Llamé por teléfono a Milda Rivarola, en cuyo departamento había dejado la valija, pidiéndole que me esperara en la puerta con el equipaje. En efecto, ella cargó los cuatro pisos de escaleras con mi maleta y una canastita con quesos, que como tal olía. Ya pueden ustedes imaginarse la sorpresa que se llevó al verme llegar en la limusina.
La suerte no nos acompañó en todo. A pesar de que le llegábamos para abordar el vuelo de LAP, no había en la puerta un sólo paraguayo que viera al chofer de librea abrir la puerta de aquel imponente Rolls para que bajáramos con nuestros modestos empilches.
Para colmo, al entrar en la sala de embarques me encontré con una buena cantidad de conocidos que ya se disponían en fila.
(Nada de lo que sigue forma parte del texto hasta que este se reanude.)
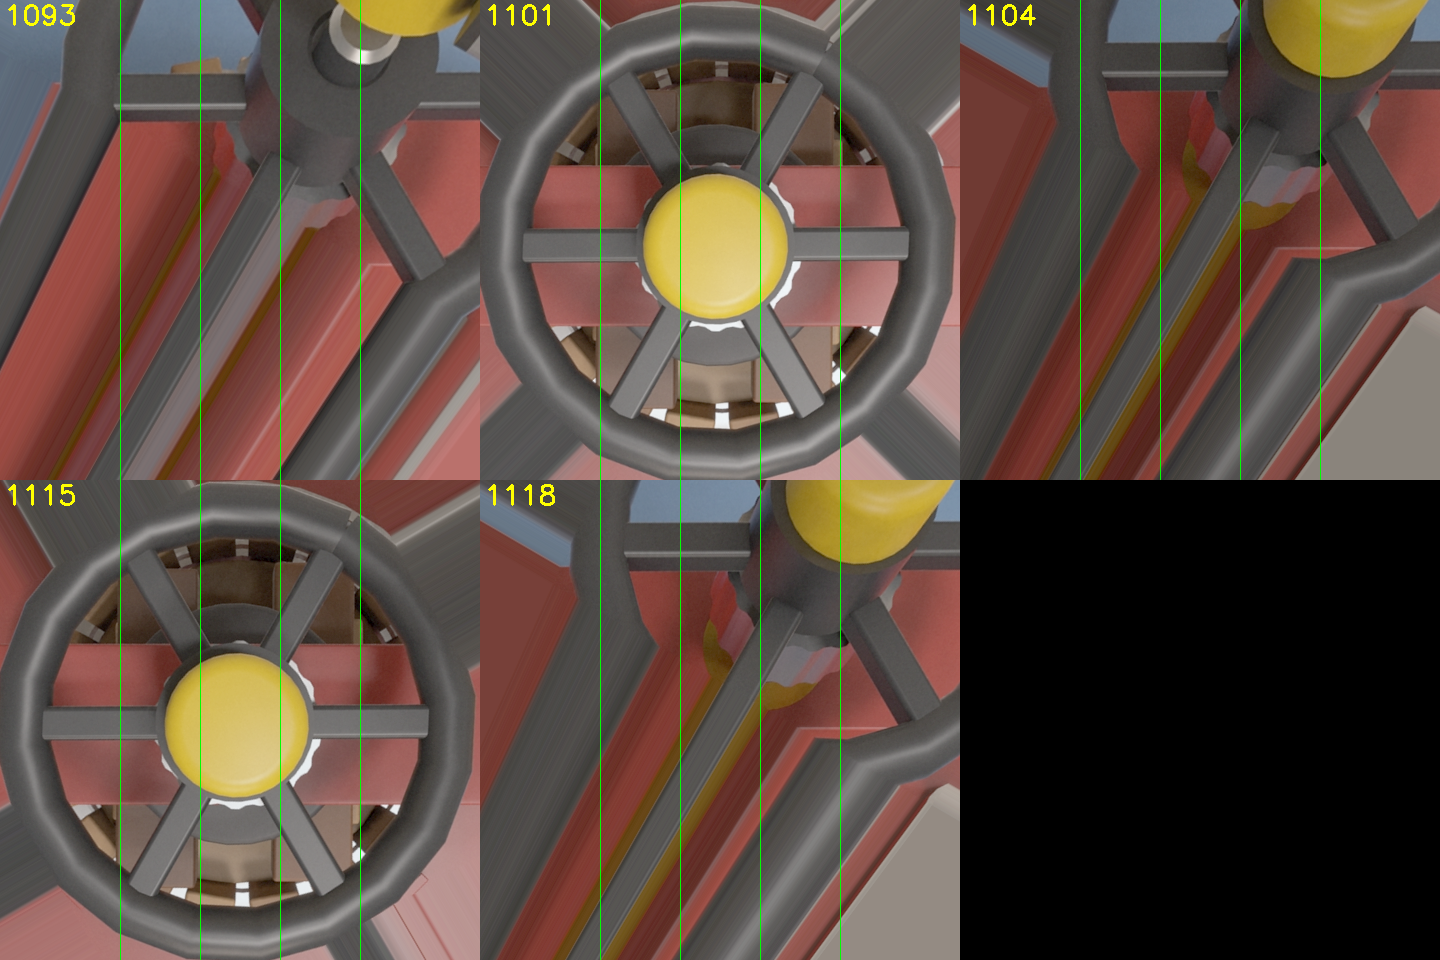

Entre ellos, dos robustas damas, esposa e hija de uno de los generales del entorno de Stroessner. Me coloqué justo detrás de la joven, quien intercambió conmigo un saludo y una breve conversación. La madre sólo atinó a mirarme de reojo al reconocer mi “acento nativo”. Y, sin darme mayor importancia, preguntó despectivamente:
–¿Trabajás con paraguaya?
–Si –respondí divertida, al advertir que se refería al servicio doméstico.
–¿Con quién? –insistió en saber.
–Con la señora Gloria Rubin –le dije en el mismo momento en que la hija le daba un notorio codazo.
La mujer dio vuelta la cabeza y, al reconocerme, no sabía qué decir. Intentó una disculpa, mientras yo hacía como que no entendía nada.
Afortunadamente la cola avanzó y con ello se distendió la situación. Supongo que la generala de marras habría recibido su lección de urbanidad. Por mi parte, sigo subiendo a los aviones con canasta con quesos y jamón serrano. Cuando puedo.
Con Felino Amarilla, hoy exitoso abogado y padre de familia, solemos añorar algunos momentos de aquel maldito tiempo, en que nos divertíamos irresponsablemente imaginando aventuras para molestarlos a Stroessner y Montanaro, nuestros enemigos predilectos.
Mi casa era una suerte de madriguera en la que se ocultaban compañeros perseguidos y se deliraban conspiraciones estériles, alternando con peñas regadas con lo que había a mano.
Mis hijos ya estaban más que acostumbrados a llevar los colchones hasta mi dormitorio para dar asilo en sus cuartos a algún caído en desgracia.
Esa actividad, clandestina y temeraria, generaba sus buenas dosis de endorfinas. Y estoy convencida de que era mucho más entretenido y gratificante que frecuentar las festicholas de la corte estronista. Por supuesto, siempre que uno lograra eludir el brazo de la gestapo criolla, cuya crueldad con sus víctimas no conoció límites.
Recuerdo particularmente los meses que precedieron a la clausura de Radio Ñanduti.
Ernesto García, Juan Ernesto Villamayor y Ricardo Caballero Aquino conducían un programa nocturno llamado “Mesa de Análisis”, al que me convidaron a integrarme. El cierre de la radio fue antecedido de un largo período de interferencias que se superponían a las emisiones y cuya duración era imprevisible.
Muchas eran las noches en las que no podíamos comunicar una sola palabra. Pero nos manteníamos allí, empecinados hasta que culminaba el horario.
No faltaban las visitas, como Alcibiades González Delvalle, que aparecía a menudo con el pretexto de buscar voluntarios para compartir una cerveza. Nadie necesitaba siquiera mencionar que lo traía la solidaridad.
O la religiosa hospitalidad de Patricia Espínola, que cuando más despiadadas eran las interferencias, llamaba a invitarnos a cenar en su casa. Propuesta que no nos permitía –ni intentábamos– rechazar. Allí íbamos para encontrarla angustiada por nuestro desgraciado silencio, mientras nosotros optábamos por disfrutar de la buena mesa y la mejor compañía.
El humor era nuestro mecanismo espontáneo de defensa. Patricia lo sabía, pero insistía en que recorrer aquel infierno cotidiano y superarlo con bromas y carcajadas sólo era posible con una buena dosis de locura.
Puede haber tenido algo de razón. Pero fue esa alegría, a la que esos amigos tanto aportaron, la que impidió que nos quebráramos.